China grew dramatically in the 1990s, but over-enthusiasm among investors made Chinese stocks overpriced. A $1,000 investment in an index of Chinese stocks in 1992 would have fallen to $320 by the end of 2003. Meanwhile, an identical investment in Brazil, which began the 1990s in political and economic turmoil and was spurned by most investors, would have grown to $4,781. “The conventional wisdom that investors should buy stocks in the fastest-growing countries is wrong for the same reason that buying the fastest-growing firms is wrong,” Siegel writes.
Investing in developing nations is risky. Investors cannot be certain that other troubled countries will recover as Brazil did, or that currency fluctuations will not wipe out Americans’ gains in foreign stocks. To avoid putting too much money into any one region or country, Siegel recommends allocating a stock portfolio with an eye to each country’s share of world equity values — U.S. and Canada, 54.9%; Europe, 27.8%; Japan, 9.1%; other developed Asian countries (Australia, Hong Kong, Singapore and New Zealand), 3.2%.
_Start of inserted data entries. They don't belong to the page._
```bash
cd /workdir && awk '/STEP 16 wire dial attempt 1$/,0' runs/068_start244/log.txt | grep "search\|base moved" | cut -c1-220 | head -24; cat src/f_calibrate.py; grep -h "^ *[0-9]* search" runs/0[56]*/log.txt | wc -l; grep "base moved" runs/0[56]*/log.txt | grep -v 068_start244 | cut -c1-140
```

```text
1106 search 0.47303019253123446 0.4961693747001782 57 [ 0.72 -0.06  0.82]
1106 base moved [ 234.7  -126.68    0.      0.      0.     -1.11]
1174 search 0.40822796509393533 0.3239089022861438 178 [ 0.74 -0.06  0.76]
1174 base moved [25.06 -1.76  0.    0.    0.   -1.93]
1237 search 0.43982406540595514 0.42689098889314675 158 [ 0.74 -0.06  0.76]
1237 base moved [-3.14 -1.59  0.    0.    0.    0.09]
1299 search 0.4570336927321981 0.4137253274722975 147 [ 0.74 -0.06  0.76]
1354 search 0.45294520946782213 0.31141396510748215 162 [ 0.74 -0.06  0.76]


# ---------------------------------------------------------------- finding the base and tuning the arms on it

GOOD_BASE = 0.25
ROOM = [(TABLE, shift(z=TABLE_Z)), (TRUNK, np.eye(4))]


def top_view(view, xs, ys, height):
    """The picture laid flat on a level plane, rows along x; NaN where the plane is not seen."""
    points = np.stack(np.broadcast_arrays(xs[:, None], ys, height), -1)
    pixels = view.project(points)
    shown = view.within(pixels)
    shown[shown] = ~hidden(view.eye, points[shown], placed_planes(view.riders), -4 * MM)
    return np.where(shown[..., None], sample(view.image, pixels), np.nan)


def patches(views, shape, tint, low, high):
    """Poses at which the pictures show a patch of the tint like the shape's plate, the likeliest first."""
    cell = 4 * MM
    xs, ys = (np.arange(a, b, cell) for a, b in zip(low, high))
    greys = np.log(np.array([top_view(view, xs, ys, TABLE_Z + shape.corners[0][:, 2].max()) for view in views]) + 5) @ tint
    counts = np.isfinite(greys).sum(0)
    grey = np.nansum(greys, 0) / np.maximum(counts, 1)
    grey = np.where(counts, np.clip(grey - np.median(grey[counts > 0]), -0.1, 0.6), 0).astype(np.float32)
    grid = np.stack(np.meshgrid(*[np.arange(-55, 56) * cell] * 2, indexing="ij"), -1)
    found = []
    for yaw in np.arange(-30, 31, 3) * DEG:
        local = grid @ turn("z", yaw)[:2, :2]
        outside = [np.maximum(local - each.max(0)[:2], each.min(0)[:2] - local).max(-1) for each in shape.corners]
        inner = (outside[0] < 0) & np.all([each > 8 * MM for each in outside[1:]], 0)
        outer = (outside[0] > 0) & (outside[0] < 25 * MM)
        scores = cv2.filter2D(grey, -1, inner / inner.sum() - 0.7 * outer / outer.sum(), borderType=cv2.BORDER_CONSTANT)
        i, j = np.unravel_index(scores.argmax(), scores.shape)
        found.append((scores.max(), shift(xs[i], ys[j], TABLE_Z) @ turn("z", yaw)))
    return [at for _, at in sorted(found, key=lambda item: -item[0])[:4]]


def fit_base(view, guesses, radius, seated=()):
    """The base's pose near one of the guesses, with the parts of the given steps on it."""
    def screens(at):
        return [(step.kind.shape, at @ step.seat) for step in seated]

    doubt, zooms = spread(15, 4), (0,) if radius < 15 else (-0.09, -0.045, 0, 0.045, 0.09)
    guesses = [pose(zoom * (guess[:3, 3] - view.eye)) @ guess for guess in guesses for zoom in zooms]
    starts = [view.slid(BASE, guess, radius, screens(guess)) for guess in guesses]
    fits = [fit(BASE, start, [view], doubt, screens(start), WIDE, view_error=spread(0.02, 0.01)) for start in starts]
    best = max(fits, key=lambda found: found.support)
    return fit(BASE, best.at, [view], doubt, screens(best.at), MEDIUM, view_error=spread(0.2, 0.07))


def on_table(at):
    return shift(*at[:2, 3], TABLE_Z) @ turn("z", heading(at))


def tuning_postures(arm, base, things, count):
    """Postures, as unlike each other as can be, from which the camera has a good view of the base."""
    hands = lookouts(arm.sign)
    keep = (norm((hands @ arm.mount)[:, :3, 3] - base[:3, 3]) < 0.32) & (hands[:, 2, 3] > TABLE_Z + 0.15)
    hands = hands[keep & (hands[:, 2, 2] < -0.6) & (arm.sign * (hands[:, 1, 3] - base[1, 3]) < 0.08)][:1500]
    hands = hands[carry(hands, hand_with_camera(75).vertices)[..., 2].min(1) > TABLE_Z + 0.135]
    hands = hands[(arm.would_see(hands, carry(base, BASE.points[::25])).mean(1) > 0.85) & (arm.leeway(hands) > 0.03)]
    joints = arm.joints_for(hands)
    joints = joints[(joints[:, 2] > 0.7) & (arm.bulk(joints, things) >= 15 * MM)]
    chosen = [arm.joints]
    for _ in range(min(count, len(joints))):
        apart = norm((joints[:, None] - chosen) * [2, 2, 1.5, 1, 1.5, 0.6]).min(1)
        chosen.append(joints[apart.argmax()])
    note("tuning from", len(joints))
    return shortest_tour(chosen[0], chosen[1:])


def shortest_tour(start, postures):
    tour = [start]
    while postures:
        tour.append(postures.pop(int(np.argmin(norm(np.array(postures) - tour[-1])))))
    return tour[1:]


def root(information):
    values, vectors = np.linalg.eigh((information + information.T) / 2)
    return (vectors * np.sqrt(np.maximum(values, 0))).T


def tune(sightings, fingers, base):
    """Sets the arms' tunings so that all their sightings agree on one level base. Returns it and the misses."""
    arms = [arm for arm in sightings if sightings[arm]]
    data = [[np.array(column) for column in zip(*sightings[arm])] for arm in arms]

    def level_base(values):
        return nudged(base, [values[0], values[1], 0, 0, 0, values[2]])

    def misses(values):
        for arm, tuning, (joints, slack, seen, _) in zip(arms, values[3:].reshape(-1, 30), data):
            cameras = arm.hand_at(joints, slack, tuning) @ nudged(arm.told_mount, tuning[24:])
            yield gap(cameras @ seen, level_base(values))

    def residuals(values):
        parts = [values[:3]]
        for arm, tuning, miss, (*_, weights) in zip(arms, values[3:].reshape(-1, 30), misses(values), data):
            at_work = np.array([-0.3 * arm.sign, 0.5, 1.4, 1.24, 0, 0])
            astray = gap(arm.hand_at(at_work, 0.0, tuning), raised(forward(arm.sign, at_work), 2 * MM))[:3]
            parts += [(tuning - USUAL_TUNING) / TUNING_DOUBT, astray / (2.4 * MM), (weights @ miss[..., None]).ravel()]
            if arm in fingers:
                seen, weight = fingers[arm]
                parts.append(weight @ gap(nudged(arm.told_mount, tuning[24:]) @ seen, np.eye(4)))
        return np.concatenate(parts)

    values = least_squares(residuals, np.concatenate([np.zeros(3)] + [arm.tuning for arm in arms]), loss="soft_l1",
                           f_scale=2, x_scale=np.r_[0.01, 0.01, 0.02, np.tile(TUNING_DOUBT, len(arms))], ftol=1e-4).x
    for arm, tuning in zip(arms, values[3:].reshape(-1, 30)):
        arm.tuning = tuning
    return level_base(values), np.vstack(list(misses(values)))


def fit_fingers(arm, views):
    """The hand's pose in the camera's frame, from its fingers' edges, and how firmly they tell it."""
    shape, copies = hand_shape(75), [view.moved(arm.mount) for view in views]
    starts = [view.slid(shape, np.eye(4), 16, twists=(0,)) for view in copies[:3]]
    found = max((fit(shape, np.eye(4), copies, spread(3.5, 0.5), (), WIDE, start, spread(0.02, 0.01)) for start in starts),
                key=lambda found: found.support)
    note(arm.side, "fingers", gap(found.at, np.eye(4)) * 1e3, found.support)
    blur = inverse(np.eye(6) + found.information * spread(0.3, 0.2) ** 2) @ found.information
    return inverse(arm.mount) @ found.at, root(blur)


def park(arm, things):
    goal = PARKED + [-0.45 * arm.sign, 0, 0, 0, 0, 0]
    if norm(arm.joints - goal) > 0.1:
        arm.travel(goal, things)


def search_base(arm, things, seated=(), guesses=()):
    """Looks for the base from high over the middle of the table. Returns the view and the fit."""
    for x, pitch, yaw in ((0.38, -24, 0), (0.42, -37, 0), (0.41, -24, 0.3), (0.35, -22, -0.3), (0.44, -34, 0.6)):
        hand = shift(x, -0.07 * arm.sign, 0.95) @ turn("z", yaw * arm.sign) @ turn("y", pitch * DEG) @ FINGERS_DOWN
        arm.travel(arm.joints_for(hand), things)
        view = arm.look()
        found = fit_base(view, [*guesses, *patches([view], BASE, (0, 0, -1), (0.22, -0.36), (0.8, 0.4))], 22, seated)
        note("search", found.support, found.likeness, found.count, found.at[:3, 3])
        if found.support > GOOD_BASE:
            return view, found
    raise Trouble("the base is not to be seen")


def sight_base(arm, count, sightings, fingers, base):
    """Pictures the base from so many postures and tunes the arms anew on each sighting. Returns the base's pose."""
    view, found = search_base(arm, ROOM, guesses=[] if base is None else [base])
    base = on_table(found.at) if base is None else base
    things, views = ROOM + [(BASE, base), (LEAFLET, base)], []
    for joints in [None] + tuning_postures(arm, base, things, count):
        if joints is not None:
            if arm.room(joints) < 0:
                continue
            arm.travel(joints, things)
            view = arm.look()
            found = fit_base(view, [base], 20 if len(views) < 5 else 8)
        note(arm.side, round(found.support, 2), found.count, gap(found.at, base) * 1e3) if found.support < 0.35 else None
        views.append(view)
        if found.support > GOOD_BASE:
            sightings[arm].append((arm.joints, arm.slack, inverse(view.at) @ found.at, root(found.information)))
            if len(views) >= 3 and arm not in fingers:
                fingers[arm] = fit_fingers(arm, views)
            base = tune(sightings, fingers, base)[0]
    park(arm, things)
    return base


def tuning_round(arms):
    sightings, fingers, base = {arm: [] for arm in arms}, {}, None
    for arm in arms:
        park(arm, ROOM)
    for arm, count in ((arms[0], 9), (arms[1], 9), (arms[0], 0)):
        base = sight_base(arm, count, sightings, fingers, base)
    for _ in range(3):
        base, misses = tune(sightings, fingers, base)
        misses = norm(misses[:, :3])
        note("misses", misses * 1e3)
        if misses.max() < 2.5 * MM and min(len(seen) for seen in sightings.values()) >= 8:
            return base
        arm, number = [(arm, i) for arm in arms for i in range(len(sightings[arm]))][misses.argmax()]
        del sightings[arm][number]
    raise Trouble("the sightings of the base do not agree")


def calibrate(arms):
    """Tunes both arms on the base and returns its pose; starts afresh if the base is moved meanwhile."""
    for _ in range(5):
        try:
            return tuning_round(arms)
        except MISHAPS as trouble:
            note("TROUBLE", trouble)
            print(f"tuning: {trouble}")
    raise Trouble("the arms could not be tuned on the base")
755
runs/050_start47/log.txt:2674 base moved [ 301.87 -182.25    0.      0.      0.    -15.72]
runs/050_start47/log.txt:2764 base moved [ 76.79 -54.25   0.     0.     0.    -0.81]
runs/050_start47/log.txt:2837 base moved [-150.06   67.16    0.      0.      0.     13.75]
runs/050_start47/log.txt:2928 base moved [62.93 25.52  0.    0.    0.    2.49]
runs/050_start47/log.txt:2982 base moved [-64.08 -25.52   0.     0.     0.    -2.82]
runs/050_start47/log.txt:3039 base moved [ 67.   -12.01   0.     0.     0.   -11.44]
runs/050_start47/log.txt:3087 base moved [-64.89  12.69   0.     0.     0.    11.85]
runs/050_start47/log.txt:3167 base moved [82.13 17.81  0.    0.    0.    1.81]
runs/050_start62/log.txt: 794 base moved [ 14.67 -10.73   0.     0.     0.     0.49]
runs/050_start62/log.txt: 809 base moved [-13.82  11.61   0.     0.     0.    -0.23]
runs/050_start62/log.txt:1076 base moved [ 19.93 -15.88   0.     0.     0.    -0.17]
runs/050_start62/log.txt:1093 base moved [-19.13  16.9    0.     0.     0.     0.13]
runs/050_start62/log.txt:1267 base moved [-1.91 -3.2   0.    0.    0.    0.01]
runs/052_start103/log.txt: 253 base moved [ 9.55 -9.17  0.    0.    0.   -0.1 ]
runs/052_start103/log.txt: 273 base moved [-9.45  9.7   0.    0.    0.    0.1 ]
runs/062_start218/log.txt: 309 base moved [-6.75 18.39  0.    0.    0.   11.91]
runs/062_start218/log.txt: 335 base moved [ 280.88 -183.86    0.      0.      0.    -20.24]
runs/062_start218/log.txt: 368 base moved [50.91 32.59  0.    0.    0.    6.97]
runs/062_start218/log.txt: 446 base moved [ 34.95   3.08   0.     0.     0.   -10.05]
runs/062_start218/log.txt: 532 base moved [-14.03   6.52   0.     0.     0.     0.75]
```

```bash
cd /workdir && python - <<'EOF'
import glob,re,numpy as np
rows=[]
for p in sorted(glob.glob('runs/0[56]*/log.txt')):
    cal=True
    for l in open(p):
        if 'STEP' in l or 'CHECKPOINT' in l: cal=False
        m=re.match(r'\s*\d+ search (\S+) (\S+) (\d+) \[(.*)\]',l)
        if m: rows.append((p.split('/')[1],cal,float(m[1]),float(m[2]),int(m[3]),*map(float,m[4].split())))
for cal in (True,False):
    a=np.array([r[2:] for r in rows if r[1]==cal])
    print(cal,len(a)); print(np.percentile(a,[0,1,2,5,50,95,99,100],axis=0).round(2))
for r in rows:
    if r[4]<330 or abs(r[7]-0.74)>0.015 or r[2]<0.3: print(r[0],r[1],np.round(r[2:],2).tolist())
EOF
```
As a group, emerging markets should get 4.9% — Korea, 0.9%; Taiwan, 0.5%; China, 0.4%; Brazil, 0.4%; Mexico, 0.3%; India, 0.3%; Russia, 0.2%; and other emerging countries, 1.9%.
A number of mutual fund companies offer indexed funds and exchange-traded funds for U.S. and foreign stocks, allowing investors to own a wide assortment of stocks in a variety of countries at very low cost, Siegel said.
Investors should continue to rely on indexing as the core of their portfolios, he added, but they should devote about half of their portfolios to “return-enhancing strategies” based on his findings about the benefits of high dividend yields and low price-to-earnings ratios. High dividend strategies, for example, include investment in groups of stocks such as the Dow 10 and S&P 10, which focus on issues in those indexes with the highest dividend yields. Real estate investment trusts are also attractive because of their high dividends.
Investors also should consider stocks in firms that operate globally, such as those in the S&P Global 100 Index and the Dow Jones Global Titans Index. And they should look at the sectors that have produced good long-term results that many investors did not expect — oil and natural resources firms, global pharmaceutical companies and those that produce well-known consumer staples. “Avoiding the growth trap and sticking with the tried and true has served investors very well in the past,” Siegel concludes. “There is no reason why those strategies will not continue to serve investors well in the future.”